16 February 2024

If I could save time in a bottle, the first thing that I'd like to do

This week was quite a roller coaster.

Last Tuesday, my daughter went off to her Year 8 camp. Then yesterday I accompanied my son here at the South Island where he will be flatting as he starts his first year of University, and his first time to be away from us.

I didn't know if I should feel happy, or sad, or angry. At one point I felt anger was the best way to cope.

But as I sit here in my son's room (he's gone off to have dinner with friends), and I saw my daughter on a video call home safely, I feel more at ease. The tension I felt at the start of the week has started to ebb and I feel relieved.

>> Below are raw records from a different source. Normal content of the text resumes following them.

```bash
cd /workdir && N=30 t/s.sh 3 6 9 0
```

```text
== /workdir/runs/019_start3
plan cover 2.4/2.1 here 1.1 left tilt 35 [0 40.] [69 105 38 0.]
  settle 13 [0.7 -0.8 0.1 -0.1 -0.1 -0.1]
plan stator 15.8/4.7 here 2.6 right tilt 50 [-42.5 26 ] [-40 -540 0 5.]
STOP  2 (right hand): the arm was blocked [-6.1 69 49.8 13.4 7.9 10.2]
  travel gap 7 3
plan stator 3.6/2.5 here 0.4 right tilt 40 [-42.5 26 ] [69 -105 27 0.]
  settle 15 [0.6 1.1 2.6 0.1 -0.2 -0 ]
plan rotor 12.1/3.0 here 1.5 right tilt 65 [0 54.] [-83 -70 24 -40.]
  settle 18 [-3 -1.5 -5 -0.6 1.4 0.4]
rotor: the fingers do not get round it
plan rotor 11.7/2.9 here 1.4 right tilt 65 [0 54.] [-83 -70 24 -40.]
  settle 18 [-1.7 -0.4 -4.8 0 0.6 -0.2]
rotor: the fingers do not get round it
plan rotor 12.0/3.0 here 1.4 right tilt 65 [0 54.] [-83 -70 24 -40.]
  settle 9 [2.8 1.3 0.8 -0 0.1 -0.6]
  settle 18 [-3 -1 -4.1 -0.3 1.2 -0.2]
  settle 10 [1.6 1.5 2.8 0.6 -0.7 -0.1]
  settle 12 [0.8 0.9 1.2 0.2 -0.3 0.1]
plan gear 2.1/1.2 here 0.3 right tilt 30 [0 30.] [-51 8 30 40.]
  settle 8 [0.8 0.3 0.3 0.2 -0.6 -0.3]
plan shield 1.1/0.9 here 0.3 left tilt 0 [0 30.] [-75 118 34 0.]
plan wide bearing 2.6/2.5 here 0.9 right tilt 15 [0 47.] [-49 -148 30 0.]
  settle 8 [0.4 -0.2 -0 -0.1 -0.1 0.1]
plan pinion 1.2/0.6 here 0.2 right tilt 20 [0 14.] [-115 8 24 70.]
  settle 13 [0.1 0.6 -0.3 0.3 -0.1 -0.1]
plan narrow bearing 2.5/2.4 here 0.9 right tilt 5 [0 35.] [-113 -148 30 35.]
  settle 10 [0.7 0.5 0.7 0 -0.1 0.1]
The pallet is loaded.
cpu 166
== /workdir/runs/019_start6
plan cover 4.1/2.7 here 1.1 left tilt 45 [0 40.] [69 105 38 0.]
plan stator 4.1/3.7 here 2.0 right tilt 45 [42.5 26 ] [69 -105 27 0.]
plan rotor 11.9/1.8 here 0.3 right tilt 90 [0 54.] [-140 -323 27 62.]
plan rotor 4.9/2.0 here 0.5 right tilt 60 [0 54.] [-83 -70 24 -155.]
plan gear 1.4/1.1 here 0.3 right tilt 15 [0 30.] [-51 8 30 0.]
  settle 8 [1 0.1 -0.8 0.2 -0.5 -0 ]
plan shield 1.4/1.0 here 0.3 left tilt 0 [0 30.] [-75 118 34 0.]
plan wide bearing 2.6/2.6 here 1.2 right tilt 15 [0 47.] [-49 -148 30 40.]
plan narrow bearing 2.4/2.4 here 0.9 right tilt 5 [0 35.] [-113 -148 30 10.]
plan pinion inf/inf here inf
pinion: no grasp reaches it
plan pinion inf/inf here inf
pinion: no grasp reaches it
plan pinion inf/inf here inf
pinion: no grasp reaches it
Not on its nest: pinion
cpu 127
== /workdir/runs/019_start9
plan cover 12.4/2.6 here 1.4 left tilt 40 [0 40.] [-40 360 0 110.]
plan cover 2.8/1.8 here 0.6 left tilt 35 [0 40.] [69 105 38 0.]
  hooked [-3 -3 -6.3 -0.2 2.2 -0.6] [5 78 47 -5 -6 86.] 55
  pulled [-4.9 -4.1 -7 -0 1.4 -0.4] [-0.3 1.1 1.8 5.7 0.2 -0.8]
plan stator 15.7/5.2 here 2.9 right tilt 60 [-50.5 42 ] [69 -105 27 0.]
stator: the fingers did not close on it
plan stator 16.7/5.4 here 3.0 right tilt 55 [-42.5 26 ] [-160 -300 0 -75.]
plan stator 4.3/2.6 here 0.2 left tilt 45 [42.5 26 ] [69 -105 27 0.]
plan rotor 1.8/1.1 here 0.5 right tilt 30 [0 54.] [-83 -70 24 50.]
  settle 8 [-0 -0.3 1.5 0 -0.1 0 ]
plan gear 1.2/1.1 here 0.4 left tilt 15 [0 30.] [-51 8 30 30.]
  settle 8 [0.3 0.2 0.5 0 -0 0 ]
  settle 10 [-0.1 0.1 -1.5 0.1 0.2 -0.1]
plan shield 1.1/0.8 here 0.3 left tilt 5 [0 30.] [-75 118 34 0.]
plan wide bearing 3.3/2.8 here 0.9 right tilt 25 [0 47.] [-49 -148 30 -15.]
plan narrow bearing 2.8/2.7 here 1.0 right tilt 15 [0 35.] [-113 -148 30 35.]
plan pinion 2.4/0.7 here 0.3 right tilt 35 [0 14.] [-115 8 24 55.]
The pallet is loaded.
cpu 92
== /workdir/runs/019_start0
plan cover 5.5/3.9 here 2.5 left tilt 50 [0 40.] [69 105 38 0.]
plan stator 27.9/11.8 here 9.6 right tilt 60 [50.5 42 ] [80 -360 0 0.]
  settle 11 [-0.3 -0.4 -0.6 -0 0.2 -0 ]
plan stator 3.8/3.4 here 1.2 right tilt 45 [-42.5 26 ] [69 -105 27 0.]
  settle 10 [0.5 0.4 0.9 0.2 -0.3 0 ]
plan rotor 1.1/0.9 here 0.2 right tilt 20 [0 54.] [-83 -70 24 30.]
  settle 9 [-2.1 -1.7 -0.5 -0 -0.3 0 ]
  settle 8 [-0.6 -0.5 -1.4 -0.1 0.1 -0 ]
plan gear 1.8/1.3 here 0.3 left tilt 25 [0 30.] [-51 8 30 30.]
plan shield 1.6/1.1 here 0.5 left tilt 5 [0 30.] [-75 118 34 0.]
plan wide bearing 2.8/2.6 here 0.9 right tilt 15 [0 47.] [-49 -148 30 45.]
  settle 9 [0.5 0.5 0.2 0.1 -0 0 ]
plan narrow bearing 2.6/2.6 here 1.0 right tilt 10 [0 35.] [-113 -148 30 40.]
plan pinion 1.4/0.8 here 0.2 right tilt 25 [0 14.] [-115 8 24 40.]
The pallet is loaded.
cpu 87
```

If I were to grade this week on a stress meter, it would have been an 8 (with 10 being the highest). Last monday as I brushed my teeth and saw my face on the mirror, I muttered to myself: 'Parenting sucks. Why should our kids have to go away?'

We actually had a fun weekend prior to this. We went on a tramp, we got two beautiful cockatiels, and we had meetups. 

 I was on a high, but that crashed on the Tuesday.

Looking back, it doesn't seem so bad now. I am hoping for the best, hoping that my son listened to my words of advice, and that he will be safe. I am looking forward to going back home and see my daughter and wife again.